— Пинкертон! — поправил Северцев.
— Во-во. Пошли мы прочь из предбанника. И угораздило же меня задеть за что-то ногой. Посветил: кольцо. От крышки подполья. Посмотрел на мельника, — улыбка с него мигом облезла, белый весь и на меня волком смотрит. «Нашли?» — спрашиваю.

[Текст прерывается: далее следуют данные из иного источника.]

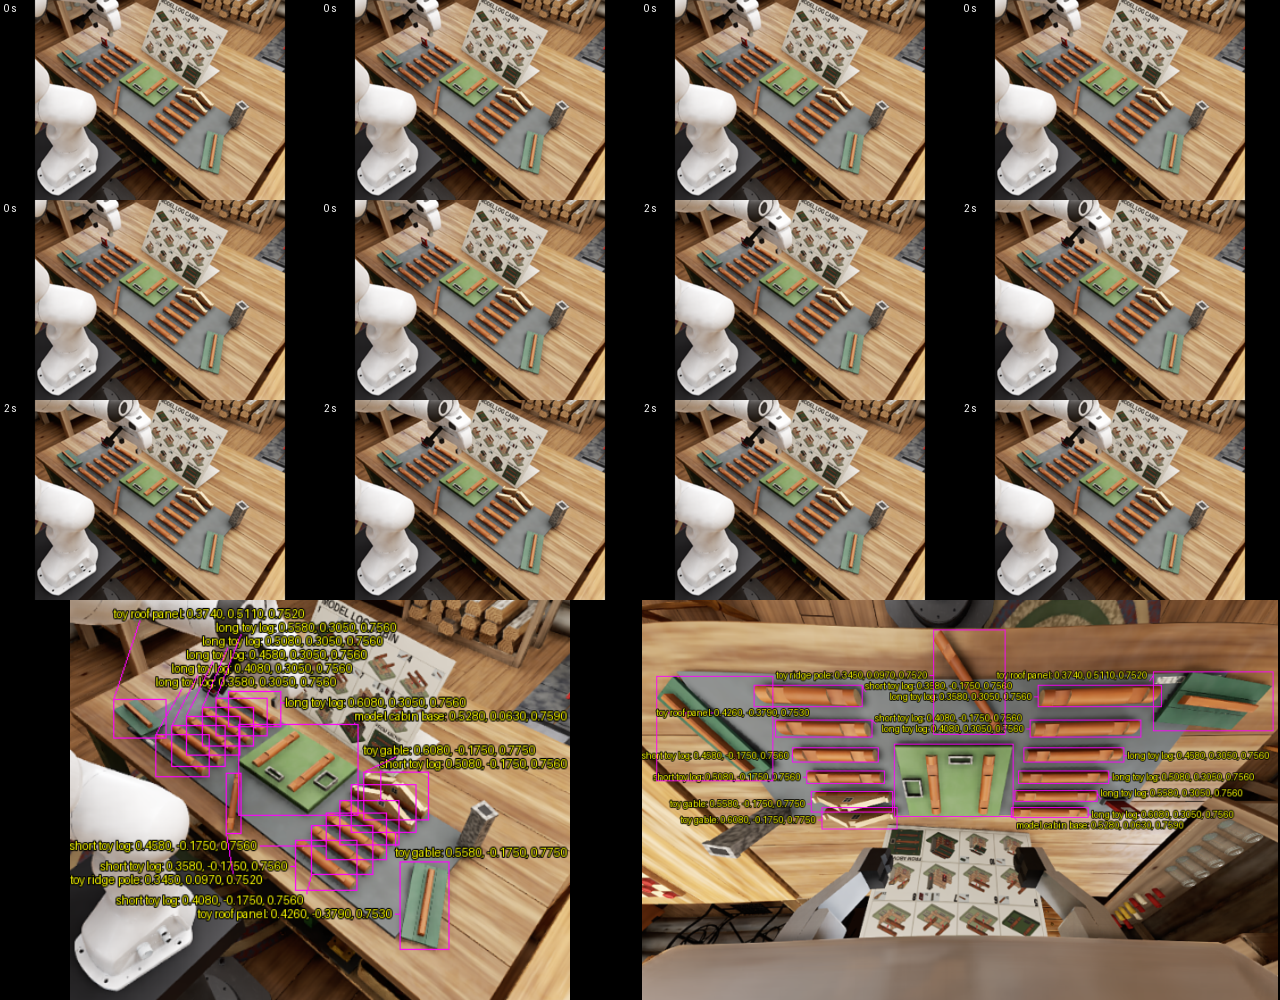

Он только головой мотнул и припал спиной к стенке. Поднял я крышку, осветил подполье — а там аппарат в работе, первач, по виду чище слезы, капает… Запах райский шибанул мне в нос, голова закружилась: давно такого великолепия не видал. В то время жили мы туго, живот ягодным чайком полоскали, все время кишка кишке кукиш казала. Смотрю я на своих соратников: им не лучше моего, от дурмана глаза прикрыли.
Никита засмеялся и чуть не поперхнулся ухой.
— Пошли мы, значит, в избу акт составлять, — продолжал он, отдышавшись. — Прокурор нарисовал его по правилу, все расписались и пошли ломать самогонную машину. Такой был закон. Пришли в предбанник, взял я топор, спускаться в подполье не тороплюсь, а мельник как закричит: «Машина на заграничный лад исполнена, ломать грешно!..» Переглянулся я с прокурором, а он советует: проверь качество продукции. Может, мельника еще и за низкое качество привлекать придется? Отказываться мне было невозможно. Мельник божится, что хороша. Ну, я и попробовал первым. За мной мои боевые соратники. Все мы были горазды выпить…
Только в пятницу вечером выбрались мы от мельника. Он обещал никому не сказывать про обыск и про то, что потом было. Но Шахов откуда-то дознался и всех нас, голубчиков, за ушко да на солнышко! Грозился через ревтрибунал в распыл пустить. Да потом смягчился. Однако из начальников всех выгнал. На этом моя карьера и закончилась. Больше начальником я не бывал… А на Шахова я не в обиде. Хотя он и строгий, однако с нашим братом цацкаться никак невозможно, — закончил своей рассказ Никита и снова принялся за уху, уже изрядно остывшую.
Северцев посмеивался:
— Поучительная история… Выходит, экспертиза подвела?..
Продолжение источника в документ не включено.